About 90 percent of Libya’s territory is under the authority of the interim Government of the elected House of Representatives, which is based in the eastern city of Tobruk, while the government of the Presidential Council is only active in the remaining area. Yet the latter tries to convince the world that it speaks on behalf the Libyan people, holding international agreements, acting in the capabilities of the state, maintaining control over the central bank, the National Oil Corporation and the Libyan Investment Corporation and its subsidiaries.
The Libyan scene is replete with contradictions entrenched by external forces after direct intervention to overthrow the former government in 2011. That was the beginning when the regular forces were replaced with armed militias that initially bore the name of the rebel brigades, before they were revealed to be Al Qaeda, ISIS and Daesh. They controls power, wealth and arms, the country’s financial and economic decisions, led by warlords who were mostly ostracized from the community or subject to judicial rulings on charges of terrorism, theft, or expelled from the security and military institutions, to become “democracy and human rights activists”.
From that bloody swamp, the current Government of Concord emerged, formed by the Presidential Council in implementation of the Skhirat agreement in December 2015. Its aim was the recycling of the political groups of Islam after their failure in the 2014 elections. They stood behind the terrorist system of the dawn of Libya. While successive presidential governments have not received the approval of the elected Parliament and were dropped on the capital under the umbrella of a confounded international resolution, although they are mired in corruption, support terrorism and aligned with militias, they are still the adopted government of the world!
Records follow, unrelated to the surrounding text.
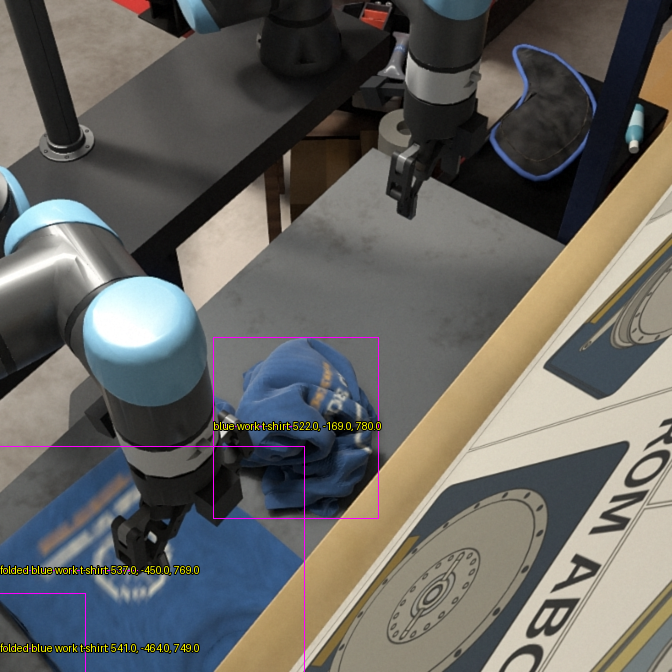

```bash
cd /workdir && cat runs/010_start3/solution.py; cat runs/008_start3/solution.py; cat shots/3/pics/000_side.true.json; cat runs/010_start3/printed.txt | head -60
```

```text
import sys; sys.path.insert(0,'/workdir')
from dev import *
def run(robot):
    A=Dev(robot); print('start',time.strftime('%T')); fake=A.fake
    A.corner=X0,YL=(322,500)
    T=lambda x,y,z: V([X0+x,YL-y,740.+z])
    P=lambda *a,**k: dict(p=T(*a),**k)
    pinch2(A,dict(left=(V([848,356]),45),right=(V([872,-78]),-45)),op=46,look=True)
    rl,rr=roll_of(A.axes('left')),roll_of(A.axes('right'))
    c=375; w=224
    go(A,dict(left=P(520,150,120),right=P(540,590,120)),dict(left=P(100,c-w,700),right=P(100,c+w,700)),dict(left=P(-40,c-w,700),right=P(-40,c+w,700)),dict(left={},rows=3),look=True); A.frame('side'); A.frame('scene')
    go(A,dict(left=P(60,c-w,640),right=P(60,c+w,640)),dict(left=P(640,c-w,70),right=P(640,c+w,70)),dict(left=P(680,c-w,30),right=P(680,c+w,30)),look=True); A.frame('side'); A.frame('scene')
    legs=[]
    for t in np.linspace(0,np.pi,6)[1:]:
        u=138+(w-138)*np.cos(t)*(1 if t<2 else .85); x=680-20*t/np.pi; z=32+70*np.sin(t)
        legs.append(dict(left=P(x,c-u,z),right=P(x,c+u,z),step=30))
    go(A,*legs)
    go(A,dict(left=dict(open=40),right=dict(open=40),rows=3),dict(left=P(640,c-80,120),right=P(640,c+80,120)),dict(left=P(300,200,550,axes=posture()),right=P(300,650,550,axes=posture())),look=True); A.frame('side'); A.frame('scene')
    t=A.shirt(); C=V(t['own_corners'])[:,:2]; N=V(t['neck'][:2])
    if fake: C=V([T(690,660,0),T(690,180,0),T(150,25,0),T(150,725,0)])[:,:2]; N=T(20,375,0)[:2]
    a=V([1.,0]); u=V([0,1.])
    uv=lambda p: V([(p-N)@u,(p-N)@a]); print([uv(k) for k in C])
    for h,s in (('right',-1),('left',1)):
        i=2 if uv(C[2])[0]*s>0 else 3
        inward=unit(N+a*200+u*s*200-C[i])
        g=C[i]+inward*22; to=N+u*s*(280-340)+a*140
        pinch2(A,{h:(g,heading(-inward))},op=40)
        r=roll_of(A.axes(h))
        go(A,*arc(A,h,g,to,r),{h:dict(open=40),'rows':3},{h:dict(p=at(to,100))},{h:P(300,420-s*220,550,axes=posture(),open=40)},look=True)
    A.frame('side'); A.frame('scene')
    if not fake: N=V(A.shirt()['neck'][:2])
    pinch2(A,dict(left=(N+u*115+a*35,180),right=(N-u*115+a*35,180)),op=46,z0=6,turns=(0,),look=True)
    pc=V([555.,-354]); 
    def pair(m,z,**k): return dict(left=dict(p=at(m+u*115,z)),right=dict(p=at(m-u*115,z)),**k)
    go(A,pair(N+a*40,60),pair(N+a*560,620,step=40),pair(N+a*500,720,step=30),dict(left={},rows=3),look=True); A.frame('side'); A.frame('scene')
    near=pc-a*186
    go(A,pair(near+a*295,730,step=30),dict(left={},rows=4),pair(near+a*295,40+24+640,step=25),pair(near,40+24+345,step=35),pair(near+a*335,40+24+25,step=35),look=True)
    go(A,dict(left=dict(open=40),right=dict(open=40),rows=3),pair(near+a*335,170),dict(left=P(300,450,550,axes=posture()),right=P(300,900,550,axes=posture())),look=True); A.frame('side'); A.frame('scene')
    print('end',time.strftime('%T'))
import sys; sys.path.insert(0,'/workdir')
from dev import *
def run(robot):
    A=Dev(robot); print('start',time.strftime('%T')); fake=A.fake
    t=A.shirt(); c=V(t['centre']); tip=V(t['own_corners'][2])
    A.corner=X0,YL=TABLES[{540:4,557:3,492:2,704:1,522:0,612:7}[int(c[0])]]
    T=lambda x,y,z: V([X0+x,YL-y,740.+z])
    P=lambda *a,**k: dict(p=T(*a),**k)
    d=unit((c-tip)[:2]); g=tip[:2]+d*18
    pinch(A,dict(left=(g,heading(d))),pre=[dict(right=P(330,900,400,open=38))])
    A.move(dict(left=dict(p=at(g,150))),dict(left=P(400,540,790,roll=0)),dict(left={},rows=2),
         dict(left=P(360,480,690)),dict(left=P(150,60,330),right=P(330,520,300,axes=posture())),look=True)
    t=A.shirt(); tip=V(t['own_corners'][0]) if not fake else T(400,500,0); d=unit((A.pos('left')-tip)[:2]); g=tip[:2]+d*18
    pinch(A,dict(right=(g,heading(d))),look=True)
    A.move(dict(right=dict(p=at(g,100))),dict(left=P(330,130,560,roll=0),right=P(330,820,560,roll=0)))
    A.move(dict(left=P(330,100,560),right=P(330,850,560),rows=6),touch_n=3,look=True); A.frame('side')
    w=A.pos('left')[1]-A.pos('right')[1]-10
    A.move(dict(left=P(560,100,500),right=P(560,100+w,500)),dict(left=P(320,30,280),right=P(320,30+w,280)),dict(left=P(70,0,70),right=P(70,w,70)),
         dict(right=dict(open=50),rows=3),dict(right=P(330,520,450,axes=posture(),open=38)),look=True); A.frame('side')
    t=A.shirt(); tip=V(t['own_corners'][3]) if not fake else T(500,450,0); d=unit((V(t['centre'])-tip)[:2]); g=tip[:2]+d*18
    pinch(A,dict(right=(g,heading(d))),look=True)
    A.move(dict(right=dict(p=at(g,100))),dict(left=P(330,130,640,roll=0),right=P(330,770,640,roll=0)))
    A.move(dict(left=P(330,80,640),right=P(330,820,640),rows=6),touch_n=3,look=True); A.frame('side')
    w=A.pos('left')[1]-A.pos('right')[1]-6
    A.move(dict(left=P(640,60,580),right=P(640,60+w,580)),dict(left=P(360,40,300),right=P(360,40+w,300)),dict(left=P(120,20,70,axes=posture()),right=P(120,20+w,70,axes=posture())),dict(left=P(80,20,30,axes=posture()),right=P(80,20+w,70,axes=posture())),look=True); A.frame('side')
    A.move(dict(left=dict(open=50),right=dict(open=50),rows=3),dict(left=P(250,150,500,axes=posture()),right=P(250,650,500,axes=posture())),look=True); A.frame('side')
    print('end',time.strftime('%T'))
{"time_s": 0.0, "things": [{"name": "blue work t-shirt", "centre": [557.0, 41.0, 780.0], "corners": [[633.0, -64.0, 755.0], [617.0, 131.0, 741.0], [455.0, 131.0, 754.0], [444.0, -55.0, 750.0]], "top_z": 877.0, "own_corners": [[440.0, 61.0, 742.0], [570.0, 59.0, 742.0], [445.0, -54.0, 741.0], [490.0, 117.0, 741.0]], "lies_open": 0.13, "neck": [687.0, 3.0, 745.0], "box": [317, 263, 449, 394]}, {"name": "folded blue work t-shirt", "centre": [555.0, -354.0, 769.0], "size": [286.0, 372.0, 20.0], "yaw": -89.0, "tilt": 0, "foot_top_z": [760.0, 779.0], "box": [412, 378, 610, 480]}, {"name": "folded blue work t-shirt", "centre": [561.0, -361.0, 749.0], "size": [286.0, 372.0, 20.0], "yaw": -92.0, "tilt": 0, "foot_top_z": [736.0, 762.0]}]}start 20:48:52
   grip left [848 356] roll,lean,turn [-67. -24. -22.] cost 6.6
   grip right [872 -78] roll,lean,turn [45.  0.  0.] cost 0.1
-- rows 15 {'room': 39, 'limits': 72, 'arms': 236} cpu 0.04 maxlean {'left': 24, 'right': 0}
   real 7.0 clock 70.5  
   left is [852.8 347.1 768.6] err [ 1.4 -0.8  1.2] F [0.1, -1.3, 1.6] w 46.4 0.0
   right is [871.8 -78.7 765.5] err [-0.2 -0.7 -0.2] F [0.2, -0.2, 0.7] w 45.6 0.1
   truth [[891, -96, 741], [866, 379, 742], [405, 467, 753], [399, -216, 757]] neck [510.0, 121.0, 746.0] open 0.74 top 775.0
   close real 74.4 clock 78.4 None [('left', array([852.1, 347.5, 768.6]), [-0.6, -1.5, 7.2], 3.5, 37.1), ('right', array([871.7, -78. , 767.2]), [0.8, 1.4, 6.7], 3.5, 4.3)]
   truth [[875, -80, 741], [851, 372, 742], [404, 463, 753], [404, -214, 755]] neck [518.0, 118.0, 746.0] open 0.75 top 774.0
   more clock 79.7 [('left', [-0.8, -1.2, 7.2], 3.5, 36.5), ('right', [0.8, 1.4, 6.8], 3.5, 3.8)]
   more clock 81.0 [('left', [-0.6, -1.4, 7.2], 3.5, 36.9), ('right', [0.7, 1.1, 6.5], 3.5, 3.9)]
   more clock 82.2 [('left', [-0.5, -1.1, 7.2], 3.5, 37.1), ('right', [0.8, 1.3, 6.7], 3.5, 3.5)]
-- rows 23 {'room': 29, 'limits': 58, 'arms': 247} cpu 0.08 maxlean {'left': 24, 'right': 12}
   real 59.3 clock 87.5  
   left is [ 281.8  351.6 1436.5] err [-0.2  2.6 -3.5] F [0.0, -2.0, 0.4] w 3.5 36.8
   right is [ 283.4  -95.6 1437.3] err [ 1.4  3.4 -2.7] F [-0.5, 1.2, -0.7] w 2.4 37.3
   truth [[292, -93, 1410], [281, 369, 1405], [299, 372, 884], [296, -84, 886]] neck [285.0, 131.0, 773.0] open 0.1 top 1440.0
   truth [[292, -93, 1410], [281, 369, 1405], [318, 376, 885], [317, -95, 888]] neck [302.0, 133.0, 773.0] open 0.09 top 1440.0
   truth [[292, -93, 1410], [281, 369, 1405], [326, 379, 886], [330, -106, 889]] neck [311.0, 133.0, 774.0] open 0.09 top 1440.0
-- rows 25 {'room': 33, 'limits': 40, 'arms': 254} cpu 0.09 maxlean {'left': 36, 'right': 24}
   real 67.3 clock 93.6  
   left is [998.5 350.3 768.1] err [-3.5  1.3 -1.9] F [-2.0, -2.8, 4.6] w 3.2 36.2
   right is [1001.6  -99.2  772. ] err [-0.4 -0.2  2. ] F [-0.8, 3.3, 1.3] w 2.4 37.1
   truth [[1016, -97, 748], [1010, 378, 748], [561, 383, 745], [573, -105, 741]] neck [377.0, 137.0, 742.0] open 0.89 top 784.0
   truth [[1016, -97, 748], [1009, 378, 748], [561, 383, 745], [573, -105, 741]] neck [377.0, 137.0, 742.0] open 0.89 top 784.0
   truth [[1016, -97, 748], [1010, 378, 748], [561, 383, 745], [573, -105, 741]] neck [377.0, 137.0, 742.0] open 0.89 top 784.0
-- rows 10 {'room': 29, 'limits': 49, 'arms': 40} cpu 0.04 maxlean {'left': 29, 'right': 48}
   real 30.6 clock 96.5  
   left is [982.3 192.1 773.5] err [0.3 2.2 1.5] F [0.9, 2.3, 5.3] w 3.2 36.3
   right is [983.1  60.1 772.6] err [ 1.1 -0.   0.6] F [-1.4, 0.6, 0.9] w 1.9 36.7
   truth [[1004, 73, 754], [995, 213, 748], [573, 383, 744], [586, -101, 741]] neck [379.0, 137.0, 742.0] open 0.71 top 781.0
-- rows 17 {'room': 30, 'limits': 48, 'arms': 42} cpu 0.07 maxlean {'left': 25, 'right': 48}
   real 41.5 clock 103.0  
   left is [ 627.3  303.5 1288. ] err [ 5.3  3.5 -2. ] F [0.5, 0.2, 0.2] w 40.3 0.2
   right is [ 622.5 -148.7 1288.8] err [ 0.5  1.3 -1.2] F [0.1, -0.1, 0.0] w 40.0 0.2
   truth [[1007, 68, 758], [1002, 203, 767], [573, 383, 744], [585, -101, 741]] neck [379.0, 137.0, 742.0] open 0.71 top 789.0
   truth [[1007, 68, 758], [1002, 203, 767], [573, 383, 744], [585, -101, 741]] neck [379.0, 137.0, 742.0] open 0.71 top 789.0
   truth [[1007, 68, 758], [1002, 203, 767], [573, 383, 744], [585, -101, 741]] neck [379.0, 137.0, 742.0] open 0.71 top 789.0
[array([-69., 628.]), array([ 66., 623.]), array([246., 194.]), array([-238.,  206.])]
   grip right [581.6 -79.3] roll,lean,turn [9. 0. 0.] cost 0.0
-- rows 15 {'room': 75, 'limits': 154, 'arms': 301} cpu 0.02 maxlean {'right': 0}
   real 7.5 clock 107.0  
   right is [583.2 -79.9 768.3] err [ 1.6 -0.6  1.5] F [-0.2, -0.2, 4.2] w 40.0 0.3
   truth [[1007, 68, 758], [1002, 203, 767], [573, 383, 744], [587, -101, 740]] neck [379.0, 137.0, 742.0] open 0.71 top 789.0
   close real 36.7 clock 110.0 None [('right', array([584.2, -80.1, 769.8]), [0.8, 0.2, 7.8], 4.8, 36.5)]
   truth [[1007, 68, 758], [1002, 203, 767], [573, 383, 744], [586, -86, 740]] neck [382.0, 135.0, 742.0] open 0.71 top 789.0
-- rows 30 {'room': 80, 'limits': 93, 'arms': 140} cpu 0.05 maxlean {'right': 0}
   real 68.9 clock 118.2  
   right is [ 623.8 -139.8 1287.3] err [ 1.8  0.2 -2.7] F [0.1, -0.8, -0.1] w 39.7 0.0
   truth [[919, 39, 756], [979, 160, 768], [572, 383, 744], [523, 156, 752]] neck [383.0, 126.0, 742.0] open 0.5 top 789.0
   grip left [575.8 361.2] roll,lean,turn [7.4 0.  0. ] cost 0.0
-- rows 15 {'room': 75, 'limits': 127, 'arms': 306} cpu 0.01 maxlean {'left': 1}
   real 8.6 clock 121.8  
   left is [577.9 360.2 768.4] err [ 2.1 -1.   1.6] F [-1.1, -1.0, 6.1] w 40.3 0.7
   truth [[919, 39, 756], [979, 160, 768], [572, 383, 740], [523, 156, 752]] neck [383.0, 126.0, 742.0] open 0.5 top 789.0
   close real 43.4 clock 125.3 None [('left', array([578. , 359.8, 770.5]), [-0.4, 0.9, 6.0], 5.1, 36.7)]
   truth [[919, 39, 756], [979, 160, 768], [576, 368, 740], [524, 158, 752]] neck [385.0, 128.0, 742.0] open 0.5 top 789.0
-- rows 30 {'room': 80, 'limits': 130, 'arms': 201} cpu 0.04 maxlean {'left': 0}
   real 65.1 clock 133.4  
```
The interim Libyan government descends from the body of the elected Parliament and was prevented from working in the capital of Tripoli under the rule of the Muslim Brotherhood. It is today the legitimate ally adopted by the General Command of the armed forces, and whenever the national army an area from militias, they hand it over to their authority.
Therefore, all regions of the eastern and southern part of the country, and most of the central and western areas, are today subject to the Government of Abdullah al-Thani, including areas 20 km or less away from Tripoli. Most of the land (except for border crossings with Tunisia), almost all airports (except Metiqa, Misrata, Zuwara, Sirte), the entire oil-crescent region and nearly 90 percent of the country’s energy sources are under the control of the interim government, but the country’s financial resources are managed by the bank, which remains subject to the Government of Accord.
The Presidential Council witnessed political collapses that led to the resignation of four of its members and shifted from a temporary authority to secure a political transition to a permanent authority, faking the deficit to justify continuity, while the consensus government emanating from it failed to achieve constitutional legitimacy or to serve the Libyan people and complete security arrangements recommended by the Skhirat Convention, by not liberating itself from the rule of militias, to provide services to the local population, to achieve national reconciliation or to reach a political solution, creating security conditions for the organization of elections.
The Government of Accord has turned into a regional government under the control of a few families that boast of Turkish roots, while the interim government has been able to rally the vast majority of Libyans with their Arab Bedouin roots, who today form the strike force of the Libyan army.
The government of Al-Wefaq (GoA) also chose to immerse itself in the Turkish-Qatari Muslim Brotherhood in support of terrorism and to fight with the militias of political Islam, while the interim government joined the axis of Arab moderation and anti-terrorism countries, and is today in a single trench with the national Army, which since the spring 2014, is leading the battle of dignity to liberate Libya from terrorist groups and outlaw militias.
In this reality, the world is experiencing the dilemma created when the presidential authority began to stigmatize the irresponsible practices of the Government of Accord, clarifying its position, which is closer to the president in isolation, while opening doors to communicate with the Constitutionally legitimate interim government pending the completion of the liberation of the capital and the formation of the Government of National Unity, which will oversee the transition towards the inclusive political solution for all Libyans.